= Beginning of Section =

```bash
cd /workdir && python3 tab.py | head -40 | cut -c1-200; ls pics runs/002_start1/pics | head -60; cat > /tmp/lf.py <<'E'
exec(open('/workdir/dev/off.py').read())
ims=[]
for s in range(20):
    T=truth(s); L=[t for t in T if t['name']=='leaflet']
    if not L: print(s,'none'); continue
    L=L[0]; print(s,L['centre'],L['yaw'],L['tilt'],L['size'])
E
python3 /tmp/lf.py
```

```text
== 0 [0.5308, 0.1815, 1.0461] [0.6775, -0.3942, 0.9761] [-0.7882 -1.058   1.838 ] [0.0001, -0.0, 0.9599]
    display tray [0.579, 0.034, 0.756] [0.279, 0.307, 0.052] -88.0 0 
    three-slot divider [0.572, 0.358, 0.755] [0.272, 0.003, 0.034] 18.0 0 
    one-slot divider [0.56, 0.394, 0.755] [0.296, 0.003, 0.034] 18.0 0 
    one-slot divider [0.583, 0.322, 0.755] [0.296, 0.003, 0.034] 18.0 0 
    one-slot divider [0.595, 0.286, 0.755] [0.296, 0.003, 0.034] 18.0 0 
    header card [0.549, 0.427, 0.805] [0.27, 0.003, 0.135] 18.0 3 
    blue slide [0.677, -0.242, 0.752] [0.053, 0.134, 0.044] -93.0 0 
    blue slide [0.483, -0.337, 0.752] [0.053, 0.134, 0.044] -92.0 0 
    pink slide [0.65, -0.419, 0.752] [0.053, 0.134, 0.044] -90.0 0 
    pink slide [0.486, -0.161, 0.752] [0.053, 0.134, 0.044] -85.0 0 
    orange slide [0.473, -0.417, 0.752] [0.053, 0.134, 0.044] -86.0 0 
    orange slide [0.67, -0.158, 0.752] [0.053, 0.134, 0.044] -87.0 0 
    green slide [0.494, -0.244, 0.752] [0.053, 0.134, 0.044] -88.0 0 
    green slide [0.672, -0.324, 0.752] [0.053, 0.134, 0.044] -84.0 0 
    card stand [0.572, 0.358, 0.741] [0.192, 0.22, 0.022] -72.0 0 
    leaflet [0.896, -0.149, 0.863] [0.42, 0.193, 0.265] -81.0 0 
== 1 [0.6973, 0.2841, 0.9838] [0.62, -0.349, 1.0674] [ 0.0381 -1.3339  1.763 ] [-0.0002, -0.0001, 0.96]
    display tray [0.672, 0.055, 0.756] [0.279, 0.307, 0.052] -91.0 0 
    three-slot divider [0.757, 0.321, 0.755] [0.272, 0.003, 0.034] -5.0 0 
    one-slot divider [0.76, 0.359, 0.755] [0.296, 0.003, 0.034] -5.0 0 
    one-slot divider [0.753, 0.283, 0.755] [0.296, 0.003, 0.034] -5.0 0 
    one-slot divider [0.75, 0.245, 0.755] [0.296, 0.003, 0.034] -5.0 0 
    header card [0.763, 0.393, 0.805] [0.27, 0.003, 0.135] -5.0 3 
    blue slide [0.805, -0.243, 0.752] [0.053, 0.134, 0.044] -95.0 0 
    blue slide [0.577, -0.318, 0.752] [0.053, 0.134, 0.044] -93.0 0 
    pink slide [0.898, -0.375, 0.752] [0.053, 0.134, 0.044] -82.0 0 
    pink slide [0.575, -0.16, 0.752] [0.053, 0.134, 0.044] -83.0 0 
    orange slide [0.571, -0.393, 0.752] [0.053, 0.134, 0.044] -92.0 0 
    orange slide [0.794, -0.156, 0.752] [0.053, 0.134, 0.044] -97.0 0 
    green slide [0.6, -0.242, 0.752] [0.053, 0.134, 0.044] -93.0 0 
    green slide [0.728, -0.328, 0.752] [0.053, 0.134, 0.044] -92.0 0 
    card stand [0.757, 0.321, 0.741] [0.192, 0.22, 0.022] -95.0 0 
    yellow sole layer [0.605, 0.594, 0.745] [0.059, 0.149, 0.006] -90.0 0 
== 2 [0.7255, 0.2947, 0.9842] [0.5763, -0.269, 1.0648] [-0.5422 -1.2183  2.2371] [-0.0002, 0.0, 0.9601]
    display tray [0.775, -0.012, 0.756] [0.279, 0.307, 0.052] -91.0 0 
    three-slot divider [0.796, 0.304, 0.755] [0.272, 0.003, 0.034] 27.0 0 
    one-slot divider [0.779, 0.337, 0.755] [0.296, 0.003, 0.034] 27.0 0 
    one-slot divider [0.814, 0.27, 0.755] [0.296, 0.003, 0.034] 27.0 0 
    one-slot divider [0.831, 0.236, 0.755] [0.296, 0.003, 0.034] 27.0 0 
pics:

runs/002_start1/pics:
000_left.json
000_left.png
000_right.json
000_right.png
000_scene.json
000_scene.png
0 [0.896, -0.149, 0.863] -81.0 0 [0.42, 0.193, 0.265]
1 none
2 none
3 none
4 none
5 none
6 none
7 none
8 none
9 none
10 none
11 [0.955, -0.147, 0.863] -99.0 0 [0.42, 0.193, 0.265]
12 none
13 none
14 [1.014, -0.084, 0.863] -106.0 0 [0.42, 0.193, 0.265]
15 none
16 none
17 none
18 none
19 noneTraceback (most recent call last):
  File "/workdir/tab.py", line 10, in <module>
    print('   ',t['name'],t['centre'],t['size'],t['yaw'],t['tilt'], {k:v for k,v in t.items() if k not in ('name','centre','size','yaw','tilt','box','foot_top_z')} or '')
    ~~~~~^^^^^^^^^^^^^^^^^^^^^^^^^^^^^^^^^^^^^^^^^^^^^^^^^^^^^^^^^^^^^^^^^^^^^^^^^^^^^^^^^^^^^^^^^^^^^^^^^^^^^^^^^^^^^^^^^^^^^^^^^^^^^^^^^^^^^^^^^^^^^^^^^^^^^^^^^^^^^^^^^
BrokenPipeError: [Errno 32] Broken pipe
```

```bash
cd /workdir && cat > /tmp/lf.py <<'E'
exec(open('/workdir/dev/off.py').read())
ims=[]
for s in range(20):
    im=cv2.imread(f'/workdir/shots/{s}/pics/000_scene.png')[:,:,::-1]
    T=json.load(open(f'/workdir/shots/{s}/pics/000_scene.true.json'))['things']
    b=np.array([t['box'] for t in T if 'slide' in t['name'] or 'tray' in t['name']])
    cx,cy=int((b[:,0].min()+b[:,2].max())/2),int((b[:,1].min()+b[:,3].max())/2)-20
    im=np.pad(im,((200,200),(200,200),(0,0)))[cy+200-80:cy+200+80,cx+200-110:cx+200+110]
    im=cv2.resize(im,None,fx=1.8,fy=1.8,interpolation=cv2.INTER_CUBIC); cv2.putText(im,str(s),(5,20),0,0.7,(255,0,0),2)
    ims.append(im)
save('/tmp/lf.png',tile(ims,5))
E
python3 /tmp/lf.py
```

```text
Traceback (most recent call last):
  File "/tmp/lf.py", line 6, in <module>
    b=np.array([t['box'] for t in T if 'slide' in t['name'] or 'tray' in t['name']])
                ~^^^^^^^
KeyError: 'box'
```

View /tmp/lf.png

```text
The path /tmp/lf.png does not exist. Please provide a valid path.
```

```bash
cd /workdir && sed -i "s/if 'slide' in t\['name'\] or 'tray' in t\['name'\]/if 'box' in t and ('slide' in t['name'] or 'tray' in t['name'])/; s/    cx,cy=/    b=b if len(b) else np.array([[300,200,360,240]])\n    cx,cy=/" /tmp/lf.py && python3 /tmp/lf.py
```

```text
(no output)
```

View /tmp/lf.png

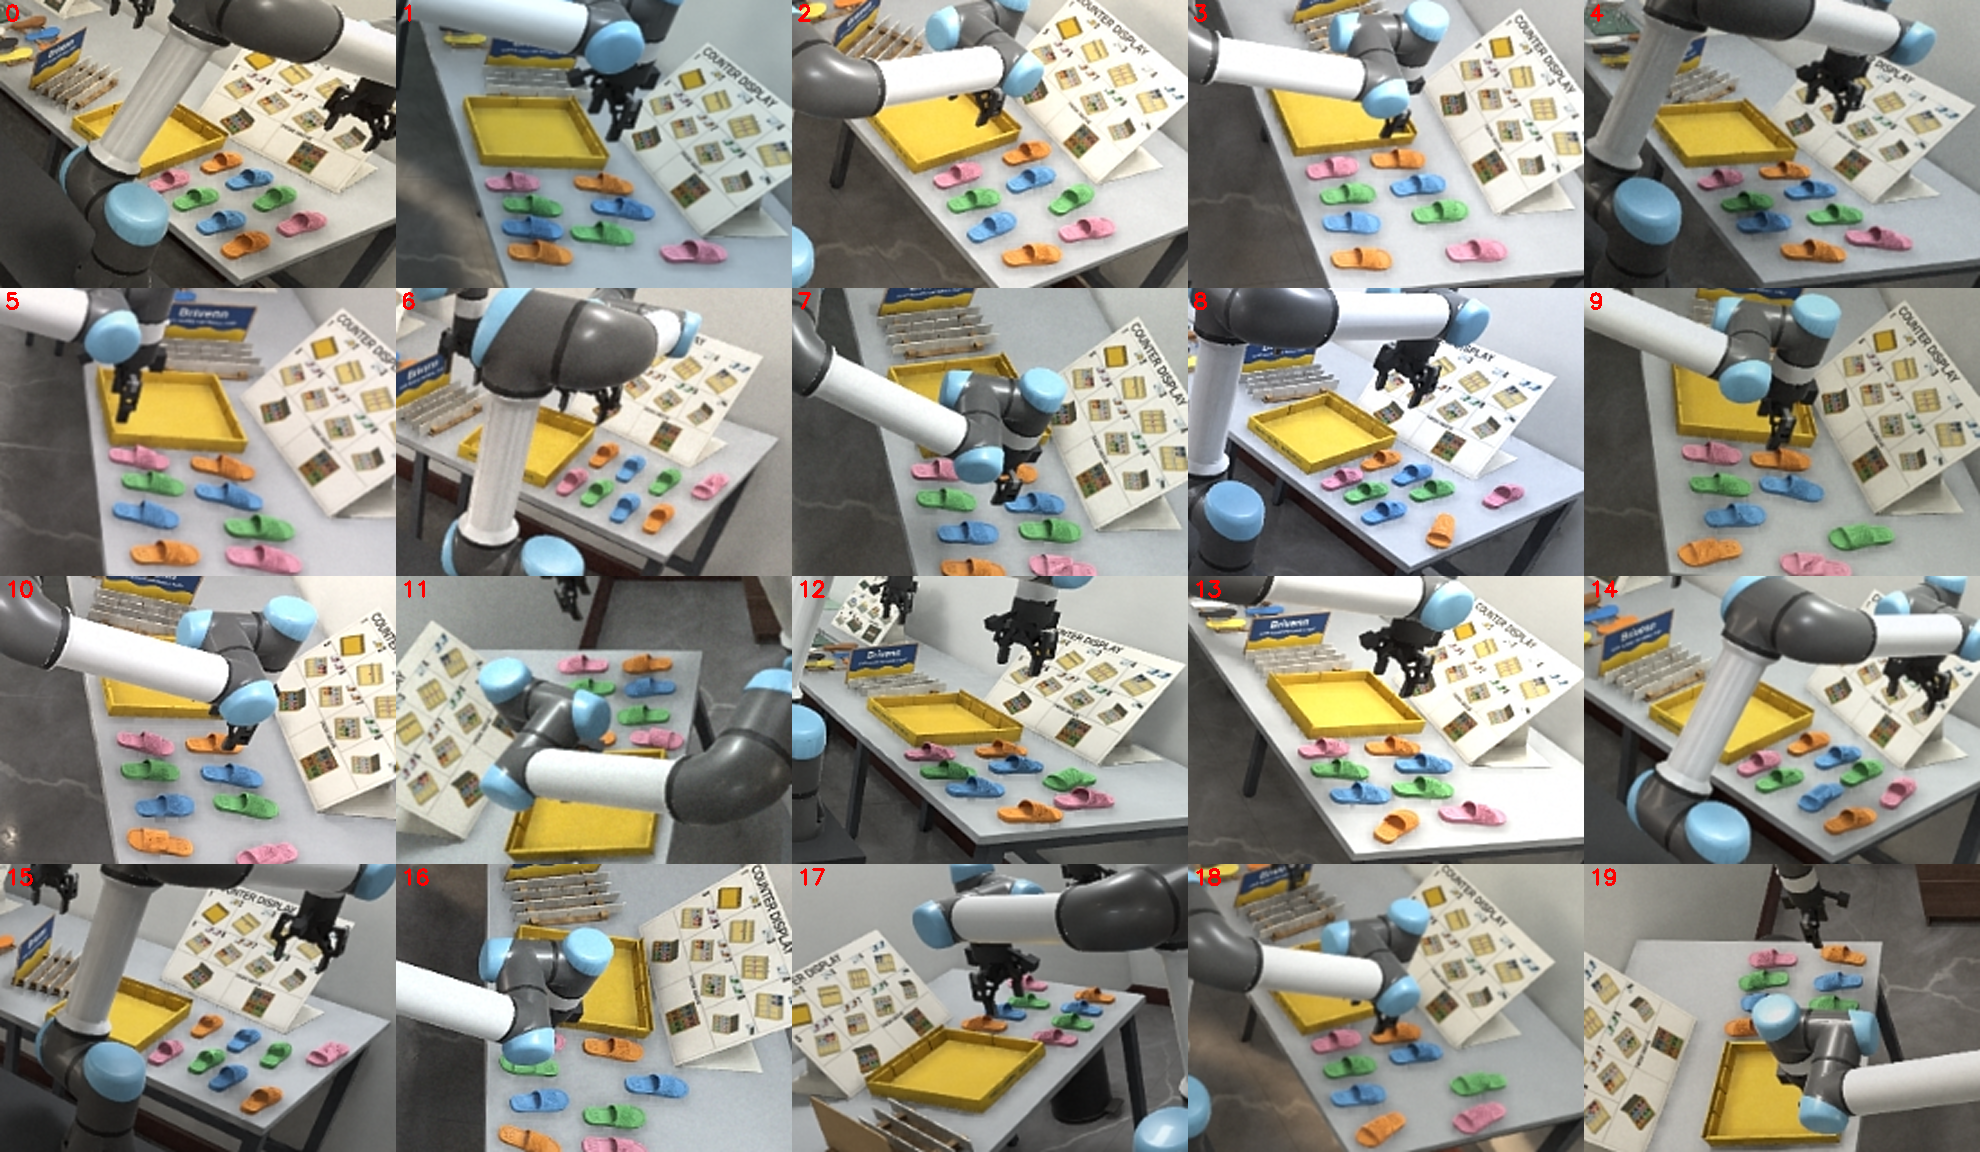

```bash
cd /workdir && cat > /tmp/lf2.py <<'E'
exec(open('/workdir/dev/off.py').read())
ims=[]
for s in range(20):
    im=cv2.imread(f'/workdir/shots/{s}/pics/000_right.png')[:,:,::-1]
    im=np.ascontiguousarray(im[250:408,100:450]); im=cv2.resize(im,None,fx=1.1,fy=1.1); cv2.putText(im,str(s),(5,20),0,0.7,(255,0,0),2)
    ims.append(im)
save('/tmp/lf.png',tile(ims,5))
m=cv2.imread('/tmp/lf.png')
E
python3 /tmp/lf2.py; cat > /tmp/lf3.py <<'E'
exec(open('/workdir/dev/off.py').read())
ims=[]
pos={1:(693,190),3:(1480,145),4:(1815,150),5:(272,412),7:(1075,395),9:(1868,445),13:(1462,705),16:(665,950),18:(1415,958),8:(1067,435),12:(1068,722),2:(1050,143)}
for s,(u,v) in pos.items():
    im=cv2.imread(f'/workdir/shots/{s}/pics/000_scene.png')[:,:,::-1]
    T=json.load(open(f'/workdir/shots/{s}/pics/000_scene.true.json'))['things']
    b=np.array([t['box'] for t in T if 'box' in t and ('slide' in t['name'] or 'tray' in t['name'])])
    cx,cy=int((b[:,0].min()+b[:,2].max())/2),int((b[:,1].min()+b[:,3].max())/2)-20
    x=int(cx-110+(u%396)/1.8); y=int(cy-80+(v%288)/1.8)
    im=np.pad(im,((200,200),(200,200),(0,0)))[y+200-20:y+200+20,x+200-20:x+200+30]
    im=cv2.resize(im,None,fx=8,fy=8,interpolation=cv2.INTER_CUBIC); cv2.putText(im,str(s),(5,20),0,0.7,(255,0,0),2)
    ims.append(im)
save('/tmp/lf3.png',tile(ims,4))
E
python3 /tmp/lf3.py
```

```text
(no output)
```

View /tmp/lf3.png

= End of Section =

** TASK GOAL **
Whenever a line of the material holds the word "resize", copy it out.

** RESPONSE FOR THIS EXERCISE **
    im=cv2.resize(im,None,fx=1.8,fy=1.8,interpolation=cv2.INTER_CUBIC); cv2.putText(im,str(s),(5,20),0,0.7,(255,0,0),2)
    im=np.ascontiguousarray(im[250:408,100:450]); im=cv2.resize(im,None,fx=1.1,fy=1.1); cv2.putText(im,str(s),(5,20),0,0.7,(255,0,0),2)
    im=cv2.resize(im,None,fx=8,fy=8,interpolation=cv2.INTER_CUBIC); cv2.putText(im,str(s),(5,20),0,0.7,(255,0,0),2)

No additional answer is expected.